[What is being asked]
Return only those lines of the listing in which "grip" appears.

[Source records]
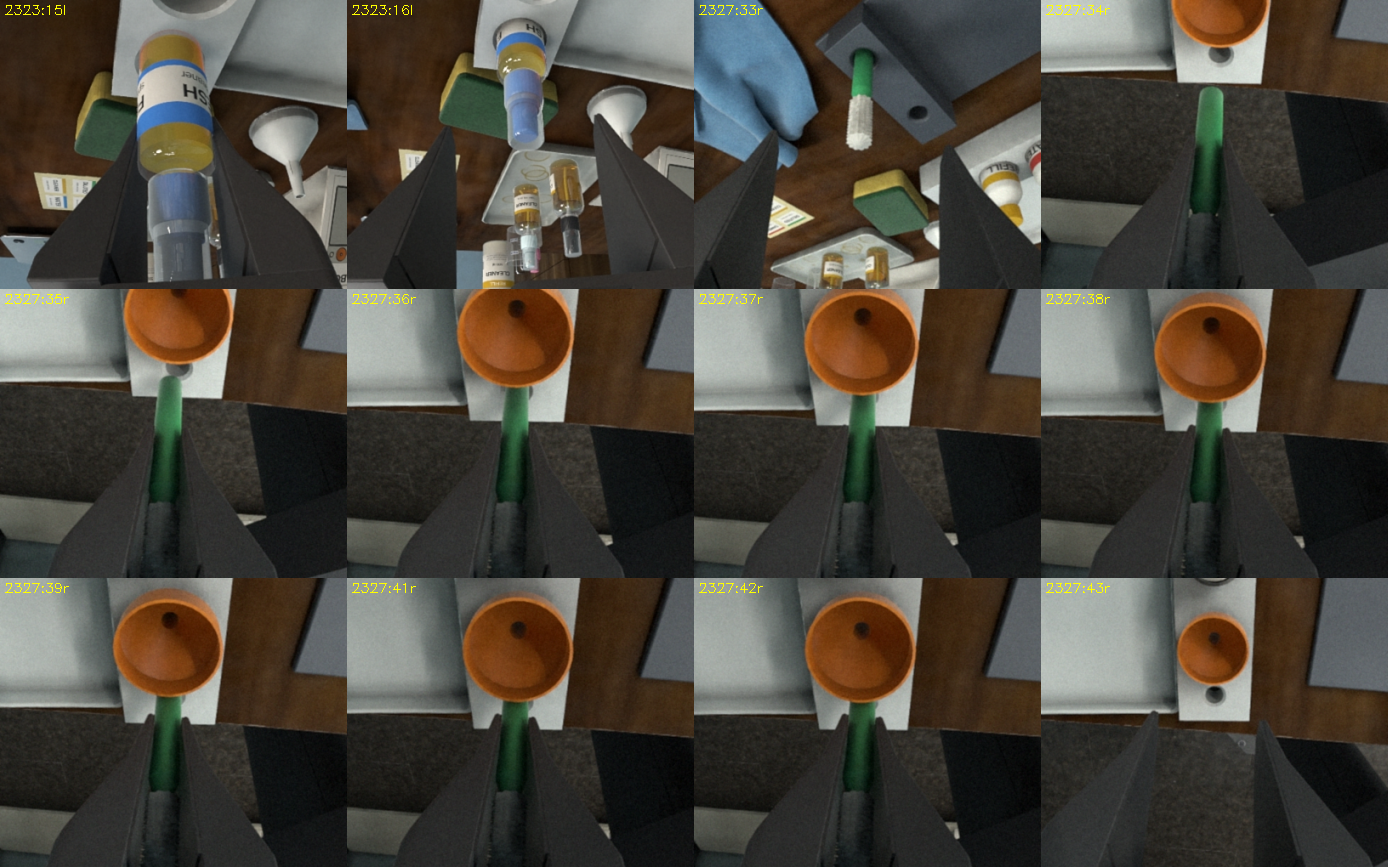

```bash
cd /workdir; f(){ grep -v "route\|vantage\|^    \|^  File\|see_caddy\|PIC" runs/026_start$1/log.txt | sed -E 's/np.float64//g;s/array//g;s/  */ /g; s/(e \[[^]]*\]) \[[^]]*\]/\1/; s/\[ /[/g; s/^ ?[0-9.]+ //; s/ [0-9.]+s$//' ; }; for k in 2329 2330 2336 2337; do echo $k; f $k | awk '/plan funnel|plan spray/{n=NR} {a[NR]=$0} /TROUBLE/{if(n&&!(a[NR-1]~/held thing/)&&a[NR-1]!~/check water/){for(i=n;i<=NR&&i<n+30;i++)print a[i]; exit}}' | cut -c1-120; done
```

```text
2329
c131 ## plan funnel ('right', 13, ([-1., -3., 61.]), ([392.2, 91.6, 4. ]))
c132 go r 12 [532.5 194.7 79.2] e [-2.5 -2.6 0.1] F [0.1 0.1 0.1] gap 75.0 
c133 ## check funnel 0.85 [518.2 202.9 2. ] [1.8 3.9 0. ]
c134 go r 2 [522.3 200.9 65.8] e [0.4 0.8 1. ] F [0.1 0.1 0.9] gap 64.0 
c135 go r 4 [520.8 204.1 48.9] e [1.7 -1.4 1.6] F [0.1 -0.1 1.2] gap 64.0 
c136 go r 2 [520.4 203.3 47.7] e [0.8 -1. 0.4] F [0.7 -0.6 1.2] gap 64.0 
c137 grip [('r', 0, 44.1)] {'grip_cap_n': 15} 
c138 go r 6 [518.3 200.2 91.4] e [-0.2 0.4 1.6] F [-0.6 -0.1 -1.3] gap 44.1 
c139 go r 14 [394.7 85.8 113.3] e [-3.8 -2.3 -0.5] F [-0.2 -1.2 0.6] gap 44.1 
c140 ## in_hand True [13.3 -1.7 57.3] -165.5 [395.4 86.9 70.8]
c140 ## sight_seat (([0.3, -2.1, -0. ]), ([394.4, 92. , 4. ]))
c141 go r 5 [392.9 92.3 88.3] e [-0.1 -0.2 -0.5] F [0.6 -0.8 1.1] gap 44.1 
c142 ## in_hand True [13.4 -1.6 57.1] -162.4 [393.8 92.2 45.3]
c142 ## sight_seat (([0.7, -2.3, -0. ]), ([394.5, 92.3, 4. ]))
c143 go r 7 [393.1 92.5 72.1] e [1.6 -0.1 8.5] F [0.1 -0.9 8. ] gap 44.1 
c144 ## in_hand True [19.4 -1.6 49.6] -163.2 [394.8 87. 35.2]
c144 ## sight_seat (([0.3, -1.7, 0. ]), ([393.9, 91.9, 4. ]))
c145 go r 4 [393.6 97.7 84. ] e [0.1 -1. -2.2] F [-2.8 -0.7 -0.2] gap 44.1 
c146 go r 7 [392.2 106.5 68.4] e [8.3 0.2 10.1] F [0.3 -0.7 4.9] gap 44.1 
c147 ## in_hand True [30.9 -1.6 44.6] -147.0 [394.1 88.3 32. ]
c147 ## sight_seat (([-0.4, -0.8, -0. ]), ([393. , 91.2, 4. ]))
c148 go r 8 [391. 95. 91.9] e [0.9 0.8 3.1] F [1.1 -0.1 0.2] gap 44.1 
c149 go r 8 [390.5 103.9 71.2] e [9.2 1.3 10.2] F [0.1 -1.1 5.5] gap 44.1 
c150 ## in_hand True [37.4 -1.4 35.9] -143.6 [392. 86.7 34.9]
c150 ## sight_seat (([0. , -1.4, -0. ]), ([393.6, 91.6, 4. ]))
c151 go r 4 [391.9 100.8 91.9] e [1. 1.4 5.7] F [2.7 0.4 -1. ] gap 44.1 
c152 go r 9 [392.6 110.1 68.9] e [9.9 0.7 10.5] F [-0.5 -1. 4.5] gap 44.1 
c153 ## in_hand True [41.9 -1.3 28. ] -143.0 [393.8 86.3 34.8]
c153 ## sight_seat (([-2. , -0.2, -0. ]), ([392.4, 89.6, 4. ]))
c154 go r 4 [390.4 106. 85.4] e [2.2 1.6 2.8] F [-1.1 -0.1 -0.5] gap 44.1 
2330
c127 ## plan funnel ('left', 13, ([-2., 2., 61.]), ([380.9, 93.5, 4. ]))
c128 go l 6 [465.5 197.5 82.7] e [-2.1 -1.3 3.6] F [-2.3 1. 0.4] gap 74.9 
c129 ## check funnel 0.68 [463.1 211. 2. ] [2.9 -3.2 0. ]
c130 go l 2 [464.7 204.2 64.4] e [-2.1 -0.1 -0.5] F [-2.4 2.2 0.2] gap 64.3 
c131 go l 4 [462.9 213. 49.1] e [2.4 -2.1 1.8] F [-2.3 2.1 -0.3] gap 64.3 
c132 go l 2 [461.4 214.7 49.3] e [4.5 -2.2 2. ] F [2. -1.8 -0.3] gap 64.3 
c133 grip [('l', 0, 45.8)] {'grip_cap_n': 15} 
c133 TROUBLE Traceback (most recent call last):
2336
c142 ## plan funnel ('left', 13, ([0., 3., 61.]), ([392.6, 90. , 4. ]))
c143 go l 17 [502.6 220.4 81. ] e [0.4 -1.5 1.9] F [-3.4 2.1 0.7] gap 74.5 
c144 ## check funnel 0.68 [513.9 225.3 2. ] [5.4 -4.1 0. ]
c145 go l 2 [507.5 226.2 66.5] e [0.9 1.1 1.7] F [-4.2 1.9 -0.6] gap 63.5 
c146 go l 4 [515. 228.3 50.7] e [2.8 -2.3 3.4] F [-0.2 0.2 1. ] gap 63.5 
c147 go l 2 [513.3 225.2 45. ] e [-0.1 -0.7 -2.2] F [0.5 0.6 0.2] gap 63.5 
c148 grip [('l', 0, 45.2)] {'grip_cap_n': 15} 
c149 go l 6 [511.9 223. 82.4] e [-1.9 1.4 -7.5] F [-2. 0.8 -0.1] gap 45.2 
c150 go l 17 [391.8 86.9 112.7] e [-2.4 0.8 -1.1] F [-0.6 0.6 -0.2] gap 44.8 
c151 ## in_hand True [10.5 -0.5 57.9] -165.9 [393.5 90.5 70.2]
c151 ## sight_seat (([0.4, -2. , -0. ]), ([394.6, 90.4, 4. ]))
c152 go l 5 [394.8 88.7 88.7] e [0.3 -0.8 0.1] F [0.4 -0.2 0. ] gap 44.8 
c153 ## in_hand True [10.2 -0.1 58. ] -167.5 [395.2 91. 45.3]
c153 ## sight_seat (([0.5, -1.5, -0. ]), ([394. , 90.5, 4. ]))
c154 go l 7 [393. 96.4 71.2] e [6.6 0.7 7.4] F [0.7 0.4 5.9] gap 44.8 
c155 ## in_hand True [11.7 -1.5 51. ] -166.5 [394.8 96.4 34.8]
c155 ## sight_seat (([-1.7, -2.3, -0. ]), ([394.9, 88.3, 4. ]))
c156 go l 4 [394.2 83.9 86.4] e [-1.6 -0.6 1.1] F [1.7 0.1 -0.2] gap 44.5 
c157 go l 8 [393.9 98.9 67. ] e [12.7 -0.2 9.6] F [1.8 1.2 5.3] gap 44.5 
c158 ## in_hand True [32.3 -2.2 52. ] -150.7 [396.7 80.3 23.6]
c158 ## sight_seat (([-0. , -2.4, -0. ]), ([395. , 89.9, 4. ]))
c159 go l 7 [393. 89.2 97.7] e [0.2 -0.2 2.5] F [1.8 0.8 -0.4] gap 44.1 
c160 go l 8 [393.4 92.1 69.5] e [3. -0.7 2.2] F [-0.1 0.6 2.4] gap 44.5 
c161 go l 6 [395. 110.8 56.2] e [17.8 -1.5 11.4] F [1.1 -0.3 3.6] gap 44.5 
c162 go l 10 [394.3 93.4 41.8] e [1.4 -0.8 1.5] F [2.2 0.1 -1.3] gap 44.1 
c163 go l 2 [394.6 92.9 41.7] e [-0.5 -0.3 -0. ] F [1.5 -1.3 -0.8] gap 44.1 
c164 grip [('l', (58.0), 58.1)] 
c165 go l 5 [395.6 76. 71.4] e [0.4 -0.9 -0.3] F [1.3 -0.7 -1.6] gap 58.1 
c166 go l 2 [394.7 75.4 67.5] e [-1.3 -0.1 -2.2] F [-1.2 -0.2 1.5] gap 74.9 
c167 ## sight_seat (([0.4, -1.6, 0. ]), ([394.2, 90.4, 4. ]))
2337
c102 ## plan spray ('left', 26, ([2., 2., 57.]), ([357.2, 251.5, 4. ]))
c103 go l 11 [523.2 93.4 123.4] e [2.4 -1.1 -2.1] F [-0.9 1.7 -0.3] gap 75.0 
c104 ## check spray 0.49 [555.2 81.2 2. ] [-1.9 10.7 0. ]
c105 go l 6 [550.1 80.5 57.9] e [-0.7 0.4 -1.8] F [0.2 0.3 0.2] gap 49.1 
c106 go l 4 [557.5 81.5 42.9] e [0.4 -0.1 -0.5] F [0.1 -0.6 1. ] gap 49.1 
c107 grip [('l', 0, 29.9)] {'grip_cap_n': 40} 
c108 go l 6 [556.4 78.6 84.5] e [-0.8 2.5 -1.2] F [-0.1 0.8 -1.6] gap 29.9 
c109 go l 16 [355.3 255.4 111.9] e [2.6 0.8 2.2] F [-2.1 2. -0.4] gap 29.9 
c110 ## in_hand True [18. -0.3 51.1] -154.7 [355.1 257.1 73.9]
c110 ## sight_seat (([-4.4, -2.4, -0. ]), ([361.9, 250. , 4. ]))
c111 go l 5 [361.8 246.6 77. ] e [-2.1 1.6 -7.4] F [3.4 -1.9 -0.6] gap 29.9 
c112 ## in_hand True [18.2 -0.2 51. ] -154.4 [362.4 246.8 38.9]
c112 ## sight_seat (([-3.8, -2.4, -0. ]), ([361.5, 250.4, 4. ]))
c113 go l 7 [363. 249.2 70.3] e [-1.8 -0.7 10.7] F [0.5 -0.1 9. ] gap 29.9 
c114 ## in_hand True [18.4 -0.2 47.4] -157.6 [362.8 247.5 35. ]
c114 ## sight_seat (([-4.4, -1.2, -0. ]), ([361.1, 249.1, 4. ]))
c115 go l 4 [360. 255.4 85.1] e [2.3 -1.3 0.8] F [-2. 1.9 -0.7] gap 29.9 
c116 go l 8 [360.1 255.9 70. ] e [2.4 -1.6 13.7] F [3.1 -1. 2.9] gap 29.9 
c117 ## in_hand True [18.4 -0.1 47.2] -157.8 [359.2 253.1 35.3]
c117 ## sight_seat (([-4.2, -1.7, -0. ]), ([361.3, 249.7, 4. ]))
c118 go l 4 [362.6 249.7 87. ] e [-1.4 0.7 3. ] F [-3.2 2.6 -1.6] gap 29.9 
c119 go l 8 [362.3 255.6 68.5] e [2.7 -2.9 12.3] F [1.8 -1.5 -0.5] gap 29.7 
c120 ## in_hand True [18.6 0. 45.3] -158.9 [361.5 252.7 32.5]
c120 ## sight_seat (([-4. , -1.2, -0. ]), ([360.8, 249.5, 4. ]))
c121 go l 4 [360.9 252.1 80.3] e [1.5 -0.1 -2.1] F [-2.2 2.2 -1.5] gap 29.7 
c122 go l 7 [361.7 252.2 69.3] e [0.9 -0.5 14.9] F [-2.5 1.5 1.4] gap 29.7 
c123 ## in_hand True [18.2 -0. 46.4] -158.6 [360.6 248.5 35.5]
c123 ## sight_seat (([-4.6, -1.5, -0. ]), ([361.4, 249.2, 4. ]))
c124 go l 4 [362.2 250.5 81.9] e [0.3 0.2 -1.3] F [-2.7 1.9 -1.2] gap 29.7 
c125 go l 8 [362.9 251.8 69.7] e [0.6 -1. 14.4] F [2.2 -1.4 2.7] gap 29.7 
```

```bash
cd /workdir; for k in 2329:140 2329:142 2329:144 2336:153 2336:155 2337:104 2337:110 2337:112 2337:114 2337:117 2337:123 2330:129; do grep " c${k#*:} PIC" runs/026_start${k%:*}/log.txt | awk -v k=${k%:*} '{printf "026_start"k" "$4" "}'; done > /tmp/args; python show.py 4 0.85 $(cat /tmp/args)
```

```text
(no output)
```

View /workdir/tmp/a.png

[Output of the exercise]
c137 grip [('r', 0, 44.1)] {'grip_cap_n': 15} 
c133 grip [('l', 0, 45.8)] {'grip_cap_n': 15} 
c148 grip [('l', 0, 45.2)] {'grip_cap_n': 15} 
c164 grip [('l', (58.0), 58.1)] 
c107 grip [('l', 0, 29.9)] {'grip_cap_n': 40} 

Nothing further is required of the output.